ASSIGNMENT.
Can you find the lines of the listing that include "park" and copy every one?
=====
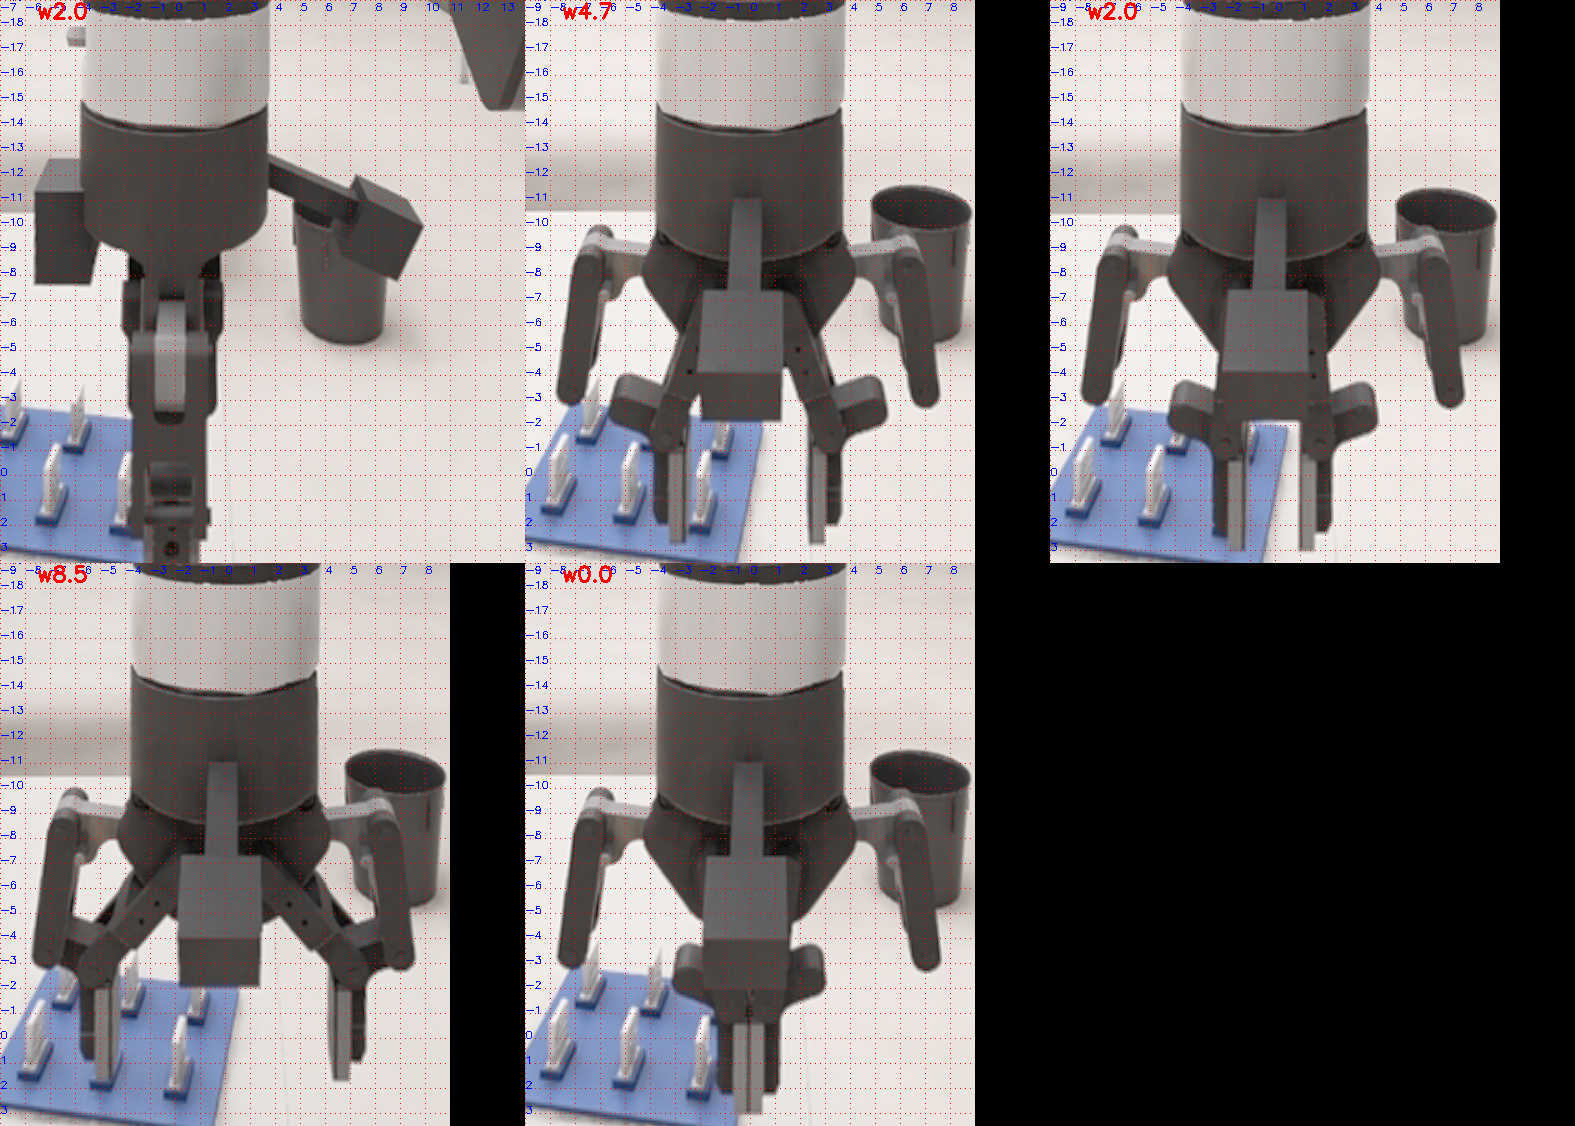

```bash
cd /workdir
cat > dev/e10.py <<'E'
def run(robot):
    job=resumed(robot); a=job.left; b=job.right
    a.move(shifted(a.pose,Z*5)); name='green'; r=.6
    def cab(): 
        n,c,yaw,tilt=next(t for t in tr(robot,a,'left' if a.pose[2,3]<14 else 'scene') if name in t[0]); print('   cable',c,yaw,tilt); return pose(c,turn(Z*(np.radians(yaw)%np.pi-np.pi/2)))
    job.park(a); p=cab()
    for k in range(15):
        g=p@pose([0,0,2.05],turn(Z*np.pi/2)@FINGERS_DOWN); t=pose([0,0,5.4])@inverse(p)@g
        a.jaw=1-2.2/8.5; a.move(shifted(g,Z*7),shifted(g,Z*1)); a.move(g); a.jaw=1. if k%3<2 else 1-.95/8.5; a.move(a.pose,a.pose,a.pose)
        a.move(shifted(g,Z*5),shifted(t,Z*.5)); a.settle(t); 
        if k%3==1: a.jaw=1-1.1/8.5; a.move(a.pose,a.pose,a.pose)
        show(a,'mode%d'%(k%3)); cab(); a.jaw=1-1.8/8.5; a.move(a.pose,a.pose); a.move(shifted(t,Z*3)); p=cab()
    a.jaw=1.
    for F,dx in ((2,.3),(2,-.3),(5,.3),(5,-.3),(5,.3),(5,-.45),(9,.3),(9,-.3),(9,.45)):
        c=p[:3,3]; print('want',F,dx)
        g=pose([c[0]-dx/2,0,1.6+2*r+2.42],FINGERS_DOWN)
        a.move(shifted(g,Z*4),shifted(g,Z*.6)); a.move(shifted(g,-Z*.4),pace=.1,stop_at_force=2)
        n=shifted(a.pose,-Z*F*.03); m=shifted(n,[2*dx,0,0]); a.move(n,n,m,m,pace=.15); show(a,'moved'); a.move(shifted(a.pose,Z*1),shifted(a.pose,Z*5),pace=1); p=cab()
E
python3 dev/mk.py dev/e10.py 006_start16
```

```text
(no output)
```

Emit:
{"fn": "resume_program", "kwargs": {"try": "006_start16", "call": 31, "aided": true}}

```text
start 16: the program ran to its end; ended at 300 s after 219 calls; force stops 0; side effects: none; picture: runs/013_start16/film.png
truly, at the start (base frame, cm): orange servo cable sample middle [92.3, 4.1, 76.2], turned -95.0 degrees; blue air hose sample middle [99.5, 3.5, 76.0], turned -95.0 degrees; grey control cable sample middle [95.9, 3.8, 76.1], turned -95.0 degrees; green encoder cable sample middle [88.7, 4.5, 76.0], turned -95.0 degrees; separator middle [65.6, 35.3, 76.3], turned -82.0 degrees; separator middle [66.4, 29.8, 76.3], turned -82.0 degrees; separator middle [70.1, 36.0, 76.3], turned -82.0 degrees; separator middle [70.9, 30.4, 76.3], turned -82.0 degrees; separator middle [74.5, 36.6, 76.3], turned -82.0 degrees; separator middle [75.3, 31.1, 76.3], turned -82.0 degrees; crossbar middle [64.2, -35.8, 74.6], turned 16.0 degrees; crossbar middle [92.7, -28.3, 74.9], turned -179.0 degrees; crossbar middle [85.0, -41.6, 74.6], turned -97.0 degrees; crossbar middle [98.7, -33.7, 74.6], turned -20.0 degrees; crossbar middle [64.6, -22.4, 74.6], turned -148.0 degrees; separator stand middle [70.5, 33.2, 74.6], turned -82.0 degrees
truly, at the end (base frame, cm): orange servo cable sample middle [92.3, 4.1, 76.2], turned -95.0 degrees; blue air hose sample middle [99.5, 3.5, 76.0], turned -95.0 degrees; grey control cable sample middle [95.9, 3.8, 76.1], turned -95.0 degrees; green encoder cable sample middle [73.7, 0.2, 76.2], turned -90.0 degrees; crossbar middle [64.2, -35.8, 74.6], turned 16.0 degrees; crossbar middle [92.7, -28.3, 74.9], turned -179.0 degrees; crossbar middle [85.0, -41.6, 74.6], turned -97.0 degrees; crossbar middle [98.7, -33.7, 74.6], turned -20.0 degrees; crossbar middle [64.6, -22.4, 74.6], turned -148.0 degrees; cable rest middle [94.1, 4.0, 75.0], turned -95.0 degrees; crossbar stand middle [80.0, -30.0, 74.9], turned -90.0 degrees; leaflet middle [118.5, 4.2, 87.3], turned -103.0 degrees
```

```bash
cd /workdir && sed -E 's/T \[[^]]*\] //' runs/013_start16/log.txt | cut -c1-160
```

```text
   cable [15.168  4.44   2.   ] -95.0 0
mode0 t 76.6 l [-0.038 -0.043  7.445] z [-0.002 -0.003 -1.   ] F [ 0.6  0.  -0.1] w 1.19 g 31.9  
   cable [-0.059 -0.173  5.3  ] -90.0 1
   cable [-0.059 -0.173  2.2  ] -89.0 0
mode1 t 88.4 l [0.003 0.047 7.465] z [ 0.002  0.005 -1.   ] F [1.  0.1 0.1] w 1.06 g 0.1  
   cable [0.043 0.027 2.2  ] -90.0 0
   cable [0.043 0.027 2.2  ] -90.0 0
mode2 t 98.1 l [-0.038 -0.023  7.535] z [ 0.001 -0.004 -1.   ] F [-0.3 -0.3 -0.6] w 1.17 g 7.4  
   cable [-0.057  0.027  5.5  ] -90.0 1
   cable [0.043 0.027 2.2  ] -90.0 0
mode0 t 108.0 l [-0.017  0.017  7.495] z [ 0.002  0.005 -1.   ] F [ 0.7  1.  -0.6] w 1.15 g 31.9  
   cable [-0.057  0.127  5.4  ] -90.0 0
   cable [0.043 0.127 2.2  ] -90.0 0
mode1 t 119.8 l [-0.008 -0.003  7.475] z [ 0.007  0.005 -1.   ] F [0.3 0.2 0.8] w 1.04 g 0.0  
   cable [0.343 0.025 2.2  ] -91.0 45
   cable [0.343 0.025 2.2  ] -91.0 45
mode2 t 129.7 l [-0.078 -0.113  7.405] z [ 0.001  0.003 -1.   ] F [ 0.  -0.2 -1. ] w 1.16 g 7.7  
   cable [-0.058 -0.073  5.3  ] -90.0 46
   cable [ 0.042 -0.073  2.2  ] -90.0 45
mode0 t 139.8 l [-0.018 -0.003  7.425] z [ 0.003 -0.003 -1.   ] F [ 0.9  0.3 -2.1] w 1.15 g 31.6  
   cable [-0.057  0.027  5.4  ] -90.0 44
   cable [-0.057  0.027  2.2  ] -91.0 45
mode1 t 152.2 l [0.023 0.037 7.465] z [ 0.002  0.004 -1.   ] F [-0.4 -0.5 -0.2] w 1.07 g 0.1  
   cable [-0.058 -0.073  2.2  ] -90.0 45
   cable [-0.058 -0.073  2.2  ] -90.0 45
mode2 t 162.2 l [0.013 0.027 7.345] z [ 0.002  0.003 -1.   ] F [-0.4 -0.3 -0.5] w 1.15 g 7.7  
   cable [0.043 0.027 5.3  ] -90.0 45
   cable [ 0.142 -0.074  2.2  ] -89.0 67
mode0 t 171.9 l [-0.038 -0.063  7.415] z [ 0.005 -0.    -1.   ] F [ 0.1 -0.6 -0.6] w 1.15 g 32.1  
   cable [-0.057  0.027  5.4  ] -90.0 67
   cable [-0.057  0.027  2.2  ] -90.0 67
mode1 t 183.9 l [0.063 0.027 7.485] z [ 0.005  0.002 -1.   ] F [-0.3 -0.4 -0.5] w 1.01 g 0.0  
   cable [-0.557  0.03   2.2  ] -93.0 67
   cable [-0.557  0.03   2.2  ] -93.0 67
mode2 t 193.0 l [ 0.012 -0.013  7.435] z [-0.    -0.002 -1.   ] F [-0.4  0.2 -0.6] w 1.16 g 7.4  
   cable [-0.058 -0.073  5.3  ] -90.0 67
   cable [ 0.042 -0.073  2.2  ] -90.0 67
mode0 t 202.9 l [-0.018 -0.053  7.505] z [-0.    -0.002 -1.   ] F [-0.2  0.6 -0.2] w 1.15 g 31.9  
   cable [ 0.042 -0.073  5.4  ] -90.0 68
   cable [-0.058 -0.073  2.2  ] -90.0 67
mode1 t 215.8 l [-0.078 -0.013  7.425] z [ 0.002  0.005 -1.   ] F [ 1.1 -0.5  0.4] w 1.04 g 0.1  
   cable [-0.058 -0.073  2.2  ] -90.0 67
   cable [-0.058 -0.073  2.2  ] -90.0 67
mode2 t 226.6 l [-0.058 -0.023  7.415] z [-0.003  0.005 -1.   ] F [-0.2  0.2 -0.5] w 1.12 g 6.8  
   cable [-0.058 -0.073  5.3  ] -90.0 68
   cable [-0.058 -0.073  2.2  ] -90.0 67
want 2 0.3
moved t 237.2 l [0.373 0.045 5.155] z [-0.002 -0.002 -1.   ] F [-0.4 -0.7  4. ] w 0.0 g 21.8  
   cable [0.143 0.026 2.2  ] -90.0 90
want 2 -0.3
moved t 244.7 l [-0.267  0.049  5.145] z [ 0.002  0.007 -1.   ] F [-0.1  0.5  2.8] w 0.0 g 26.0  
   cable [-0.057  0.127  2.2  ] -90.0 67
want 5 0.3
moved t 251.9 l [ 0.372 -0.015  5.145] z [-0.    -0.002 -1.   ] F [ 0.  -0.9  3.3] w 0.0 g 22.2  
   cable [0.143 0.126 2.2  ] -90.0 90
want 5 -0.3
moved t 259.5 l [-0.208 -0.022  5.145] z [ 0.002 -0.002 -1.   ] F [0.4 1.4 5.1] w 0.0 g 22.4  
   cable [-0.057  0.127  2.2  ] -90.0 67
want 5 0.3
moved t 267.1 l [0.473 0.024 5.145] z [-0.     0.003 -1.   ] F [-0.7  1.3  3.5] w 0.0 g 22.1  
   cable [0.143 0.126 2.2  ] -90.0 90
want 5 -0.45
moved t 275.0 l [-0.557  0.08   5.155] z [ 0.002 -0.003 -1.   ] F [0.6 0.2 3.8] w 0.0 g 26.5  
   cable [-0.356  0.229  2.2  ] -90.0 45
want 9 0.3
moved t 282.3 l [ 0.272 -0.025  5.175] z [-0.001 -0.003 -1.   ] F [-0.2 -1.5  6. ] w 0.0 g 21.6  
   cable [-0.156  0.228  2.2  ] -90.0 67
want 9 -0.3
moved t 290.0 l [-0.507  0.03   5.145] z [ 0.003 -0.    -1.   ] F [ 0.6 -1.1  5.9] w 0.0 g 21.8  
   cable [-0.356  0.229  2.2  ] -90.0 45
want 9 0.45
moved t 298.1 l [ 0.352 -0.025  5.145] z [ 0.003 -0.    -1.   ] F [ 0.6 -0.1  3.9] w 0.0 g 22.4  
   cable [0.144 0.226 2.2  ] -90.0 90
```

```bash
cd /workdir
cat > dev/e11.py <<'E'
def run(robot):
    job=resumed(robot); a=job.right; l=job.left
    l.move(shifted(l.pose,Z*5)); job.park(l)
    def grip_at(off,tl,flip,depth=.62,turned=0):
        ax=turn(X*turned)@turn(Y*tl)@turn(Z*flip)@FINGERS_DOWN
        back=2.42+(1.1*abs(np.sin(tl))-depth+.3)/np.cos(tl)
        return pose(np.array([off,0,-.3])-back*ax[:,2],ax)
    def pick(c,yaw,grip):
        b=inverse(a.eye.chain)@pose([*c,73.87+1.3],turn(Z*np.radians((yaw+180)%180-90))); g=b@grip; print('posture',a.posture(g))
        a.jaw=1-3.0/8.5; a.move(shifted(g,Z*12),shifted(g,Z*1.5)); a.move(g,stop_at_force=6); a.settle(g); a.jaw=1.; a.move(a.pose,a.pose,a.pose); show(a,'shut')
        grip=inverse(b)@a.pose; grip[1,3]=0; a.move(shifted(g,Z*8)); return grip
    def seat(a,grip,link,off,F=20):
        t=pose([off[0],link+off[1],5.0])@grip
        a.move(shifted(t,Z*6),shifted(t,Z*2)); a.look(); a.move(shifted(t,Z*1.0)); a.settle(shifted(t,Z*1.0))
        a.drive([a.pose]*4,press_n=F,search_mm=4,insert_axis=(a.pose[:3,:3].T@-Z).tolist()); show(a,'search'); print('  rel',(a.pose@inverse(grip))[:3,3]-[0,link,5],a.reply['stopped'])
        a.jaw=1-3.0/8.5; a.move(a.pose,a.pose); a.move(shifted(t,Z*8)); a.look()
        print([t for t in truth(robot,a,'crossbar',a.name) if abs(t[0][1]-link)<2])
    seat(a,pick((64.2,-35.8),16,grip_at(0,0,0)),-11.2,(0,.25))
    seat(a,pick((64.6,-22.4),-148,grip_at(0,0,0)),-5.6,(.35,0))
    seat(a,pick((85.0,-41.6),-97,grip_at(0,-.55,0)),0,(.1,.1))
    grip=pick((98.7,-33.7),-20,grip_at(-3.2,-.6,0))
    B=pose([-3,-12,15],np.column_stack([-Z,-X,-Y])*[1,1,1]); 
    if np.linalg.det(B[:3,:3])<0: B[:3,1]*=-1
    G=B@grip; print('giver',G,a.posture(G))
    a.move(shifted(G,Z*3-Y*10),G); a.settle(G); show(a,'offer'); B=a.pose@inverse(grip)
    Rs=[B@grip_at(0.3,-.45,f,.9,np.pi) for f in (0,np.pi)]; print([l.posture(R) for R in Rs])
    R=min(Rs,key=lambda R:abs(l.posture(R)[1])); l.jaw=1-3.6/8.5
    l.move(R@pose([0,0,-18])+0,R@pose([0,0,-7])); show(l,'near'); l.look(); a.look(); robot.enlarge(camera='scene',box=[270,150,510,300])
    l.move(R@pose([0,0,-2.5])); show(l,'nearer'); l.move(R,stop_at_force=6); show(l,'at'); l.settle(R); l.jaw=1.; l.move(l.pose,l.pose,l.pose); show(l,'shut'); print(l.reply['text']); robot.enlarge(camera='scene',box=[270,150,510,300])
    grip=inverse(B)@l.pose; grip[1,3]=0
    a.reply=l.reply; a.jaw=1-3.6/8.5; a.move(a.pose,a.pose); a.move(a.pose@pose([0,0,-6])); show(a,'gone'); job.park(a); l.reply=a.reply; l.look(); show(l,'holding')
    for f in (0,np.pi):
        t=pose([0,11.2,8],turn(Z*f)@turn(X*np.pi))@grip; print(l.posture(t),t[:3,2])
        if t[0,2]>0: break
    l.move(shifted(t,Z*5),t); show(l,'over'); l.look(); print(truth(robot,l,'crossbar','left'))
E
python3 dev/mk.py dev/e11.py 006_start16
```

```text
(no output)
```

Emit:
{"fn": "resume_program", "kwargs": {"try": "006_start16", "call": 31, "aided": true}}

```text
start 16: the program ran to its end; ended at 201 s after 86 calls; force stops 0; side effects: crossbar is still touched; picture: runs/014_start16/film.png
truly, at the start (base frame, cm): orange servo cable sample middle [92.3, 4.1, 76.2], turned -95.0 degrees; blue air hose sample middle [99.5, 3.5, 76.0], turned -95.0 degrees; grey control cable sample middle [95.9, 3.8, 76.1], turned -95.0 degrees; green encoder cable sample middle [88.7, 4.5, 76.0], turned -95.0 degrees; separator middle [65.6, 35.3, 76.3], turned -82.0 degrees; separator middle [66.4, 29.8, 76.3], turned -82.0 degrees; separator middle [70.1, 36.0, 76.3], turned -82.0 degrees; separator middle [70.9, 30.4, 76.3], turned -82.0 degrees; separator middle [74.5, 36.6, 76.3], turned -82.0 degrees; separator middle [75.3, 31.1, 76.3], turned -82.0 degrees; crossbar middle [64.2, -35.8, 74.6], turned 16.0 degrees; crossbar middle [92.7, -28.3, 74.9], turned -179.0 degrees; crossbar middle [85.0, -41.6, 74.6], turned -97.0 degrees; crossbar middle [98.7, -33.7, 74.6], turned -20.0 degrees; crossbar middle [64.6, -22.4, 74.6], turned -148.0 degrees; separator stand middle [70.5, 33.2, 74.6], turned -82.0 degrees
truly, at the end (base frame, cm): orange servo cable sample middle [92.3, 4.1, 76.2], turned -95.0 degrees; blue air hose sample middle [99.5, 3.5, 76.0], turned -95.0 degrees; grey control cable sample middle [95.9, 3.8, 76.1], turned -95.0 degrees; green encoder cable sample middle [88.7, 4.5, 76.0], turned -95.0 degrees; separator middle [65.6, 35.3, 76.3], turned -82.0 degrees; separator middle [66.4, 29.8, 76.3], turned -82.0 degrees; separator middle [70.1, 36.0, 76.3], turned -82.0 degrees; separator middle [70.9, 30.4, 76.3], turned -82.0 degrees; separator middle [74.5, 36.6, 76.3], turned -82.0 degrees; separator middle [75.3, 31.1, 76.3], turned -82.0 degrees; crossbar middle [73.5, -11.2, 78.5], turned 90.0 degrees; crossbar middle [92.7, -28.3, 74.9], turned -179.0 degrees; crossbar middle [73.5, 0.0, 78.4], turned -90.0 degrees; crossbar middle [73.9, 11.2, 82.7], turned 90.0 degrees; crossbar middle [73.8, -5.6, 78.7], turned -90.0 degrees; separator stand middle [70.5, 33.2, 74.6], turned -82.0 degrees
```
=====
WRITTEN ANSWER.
    job.park(a); p=cab()
    l.move(shifted(l.pose,Z*5)); job.park(l)
    a.reply=l.reply; a.jaw=1-3.6/8.5; a.move(a.pose,a.pose); a.move(a.pose@pose([0,0,-6])); show(a,'gone'); job.park(a); l.reply=a.reply; l.look(); show(l,'holding')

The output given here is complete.